Les plans peuvent être mieux comparés à la tentative de produire de l’énergie par fusion nucléaire. Ce processus est également coûteux et, dans le meilleur des cas, disponible à moyen terme, mais il est toujours en cours. Rien qu’en Allemagne, plus d’un milliard d’euros y sera consacré au cours des cinq prochaines années, en partie parce qu’il faut encore résoudre certaines questions techniques fondamentales.
Cependant, les partisans de l’énergie solaire de l’espace affirment que les aspects techniques sont déjà résolus. « Il n’y a rien qui reste à inventer », déclare Andrew Wilson du laboratoire Advanced Space Concepts de l’Université de Strathclyde en Écosse. Cependant, le transport vers l’espace serait coûteux.
Elon Musk : « La chose la plus stupide qu’on ait vu »
Parmi les critiques du processus, une voix est particulièrement surprenante: celle d’Elon Musk, fondateur de SpaceX, qui a qualifié l’énergie solaire de l’espace de « chose la plus stupide qu’on ait vu ». Si quelqu’un devait être partisan de la production d’énergie solaire dans l’espace, avait déclaré Musk il y a quelques années, c’était bien lui. « J’ai une entreprise de fusées et une entreprise d’énergie solaire. Je devrais être enthousiaste. Mais il est évident que cela ne fonctionnera pas. » Pour Elon Musk, le processus est beaucoup trop inefficace. Selon lui, il serait plus logique d’installer des cellules solaires supplémentaires sur Terre.
Dans deux ans environ, les Européens décideront s’ils poursuivent leurs plans pour générer de l’énergie dans l’espace. Les États membres de l’ESA devront alors voter pour allouer des fonds à une mission de test. Celle-ci pourrait débuter au début de la nouvelle décennie. « Il s’agit de quelque chose qui peut être lancé d’un seul coup et qui n’a pas besoin d’être assemblé dans l’espace », explique le chef de projet Sanjay Vijendran.
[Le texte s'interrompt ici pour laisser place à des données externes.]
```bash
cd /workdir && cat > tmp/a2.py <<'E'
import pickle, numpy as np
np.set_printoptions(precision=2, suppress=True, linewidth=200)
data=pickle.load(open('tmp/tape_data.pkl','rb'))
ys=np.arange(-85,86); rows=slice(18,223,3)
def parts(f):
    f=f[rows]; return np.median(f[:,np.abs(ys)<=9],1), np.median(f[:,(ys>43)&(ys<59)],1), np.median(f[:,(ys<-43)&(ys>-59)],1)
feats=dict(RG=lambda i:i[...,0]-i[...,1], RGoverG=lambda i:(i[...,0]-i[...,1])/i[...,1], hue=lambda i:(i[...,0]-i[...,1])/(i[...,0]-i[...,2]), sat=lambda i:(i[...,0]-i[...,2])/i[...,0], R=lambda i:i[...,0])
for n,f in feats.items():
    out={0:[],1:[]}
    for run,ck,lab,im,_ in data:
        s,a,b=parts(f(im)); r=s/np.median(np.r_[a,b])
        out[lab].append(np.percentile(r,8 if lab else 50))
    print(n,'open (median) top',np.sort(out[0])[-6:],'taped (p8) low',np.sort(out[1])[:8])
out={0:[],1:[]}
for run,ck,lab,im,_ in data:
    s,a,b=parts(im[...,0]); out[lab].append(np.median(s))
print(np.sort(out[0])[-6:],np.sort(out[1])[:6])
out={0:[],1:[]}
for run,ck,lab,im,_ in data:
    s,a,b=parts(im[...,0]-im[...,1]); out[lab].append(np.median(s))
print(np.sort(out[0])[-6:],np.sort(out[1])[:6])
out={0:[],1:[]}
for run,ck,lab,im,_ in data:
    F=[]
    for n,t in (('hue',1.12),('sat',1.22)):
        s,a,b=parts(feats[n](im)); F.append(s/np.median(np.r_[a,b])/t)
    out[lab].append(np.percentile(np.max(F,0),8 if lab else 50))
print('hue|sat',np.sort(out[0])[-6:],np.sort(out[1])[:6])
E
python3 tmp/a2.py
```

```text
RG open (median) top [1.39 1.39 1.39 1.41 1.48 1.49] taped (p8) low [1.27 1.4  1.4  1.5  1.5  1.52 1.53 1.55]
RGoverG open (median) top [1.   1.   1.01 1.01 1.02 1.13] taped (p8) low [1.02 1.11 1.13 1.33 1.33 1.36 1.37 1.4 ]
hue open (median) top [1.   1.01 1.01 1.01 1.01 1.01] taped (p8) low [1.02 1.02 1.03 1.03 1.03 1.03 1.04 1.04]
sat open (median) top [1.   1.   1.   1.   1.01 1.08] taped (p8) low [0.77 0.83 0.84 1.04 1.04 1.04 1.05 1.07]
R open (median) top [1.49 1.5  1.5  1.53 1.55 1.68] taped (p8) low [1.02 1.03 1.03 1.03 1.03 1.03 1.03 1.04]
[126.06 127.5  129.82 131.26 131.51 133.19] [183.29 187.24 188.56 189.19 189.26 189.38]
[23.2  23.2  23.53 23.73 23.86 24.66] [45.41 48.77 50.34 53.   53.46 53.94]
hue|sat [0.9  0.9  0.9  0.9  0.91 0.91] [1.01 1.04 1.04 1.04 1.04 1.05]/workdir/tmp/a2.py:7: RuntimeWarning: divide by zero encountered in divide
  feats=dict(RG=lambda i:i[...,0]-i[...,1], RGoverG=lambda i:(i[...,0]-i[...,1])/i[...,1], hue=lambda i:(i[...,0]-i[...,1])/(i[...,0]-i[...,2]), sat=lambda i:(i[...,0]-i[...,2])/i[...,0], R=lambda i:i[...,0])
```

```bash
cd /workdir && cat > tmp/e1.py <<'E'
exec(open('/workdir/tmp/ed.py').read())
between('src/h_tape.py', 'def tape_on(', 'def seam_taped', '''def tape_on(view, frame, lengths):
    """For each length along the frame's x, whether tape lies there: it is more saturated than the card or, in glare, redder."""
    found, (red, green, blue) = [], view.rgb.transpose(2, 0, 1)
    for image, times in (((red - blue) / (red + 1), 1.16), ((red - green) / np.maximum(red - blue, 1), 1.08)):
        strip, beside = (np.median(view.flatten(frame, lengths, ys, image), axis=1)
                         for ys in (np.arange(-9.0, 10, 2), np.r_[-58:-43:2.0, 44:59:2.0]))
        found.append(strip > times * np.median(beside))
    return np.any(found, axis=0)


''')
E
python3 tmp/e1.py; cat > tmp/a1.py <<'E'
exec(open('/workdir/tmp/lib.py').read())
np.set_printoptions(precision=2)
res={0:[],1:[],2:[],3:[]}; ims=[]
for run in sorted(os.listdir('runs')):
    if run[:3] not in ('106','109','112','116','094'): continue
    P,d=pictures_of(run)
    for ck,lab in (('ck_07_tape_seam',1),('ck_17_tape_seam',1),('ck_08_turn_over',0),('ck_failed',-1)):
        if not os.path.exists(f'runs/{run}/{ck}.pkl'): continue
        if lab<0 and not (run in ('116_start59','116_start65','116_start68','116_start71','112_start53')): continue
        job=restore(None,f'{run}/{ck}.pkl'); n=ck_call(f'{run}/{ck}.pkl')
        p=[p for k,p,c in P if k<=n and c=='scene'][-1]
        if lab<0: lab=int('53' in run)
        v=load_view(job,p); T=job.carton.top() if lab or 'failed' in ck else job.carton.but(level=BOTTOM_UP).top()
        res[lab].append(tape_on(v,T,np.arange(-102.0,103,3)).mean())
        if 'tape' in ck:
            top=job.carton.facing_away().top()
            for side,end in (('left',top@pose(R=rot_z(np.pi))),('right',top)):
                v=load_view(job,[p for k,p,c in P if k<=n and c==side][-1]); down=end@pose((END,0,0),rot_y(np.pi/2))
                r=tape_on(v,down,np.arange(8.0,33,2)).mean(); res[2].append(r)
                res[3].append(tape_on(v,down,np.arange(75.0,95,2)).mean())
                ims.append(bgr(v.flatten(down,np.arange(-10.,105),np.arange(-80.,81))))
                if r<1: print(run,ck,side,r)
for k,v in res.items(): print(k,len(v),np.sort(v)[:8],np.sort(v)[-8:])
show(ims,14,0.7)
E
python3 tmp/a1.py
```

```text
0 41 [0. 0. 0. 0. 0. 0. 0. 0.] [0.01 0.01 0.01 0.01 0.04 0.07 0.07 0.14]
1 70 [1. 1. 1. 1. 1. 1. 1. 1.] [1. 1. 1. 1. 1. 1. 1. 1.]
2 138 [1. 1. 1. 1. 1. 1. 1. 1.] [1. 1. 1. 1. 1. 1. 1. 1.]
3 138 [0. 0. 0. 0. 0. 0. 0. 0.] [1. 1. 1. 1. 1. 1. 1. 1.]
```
Le système qu’il envisage devrait avoir une capacité d’un mégawatt. Les panneaux solaires sur la Station spatiale internationale, qui sont presque aussi grands qu’un demi-terrain de football, ne fournissent actuellement qu’environ 0,2 mégawatt. Cependant, selon les normes terrestres, la production de la future installation de test serait minuscule : les centrales électriques de la ville portuaire allemande de Hambourg ont déjà une capacité installée de près de 600 mégawatts, tandis que celles de Bavière ont une capacité installée de plus de 33 000 mégawatts.
Il est donc possible qu’Elon Musk et les critiques aient finalement raison, et que la production d’énergie à grande échelle dans l’espace soit à nouveau reléguée aux oubliettes.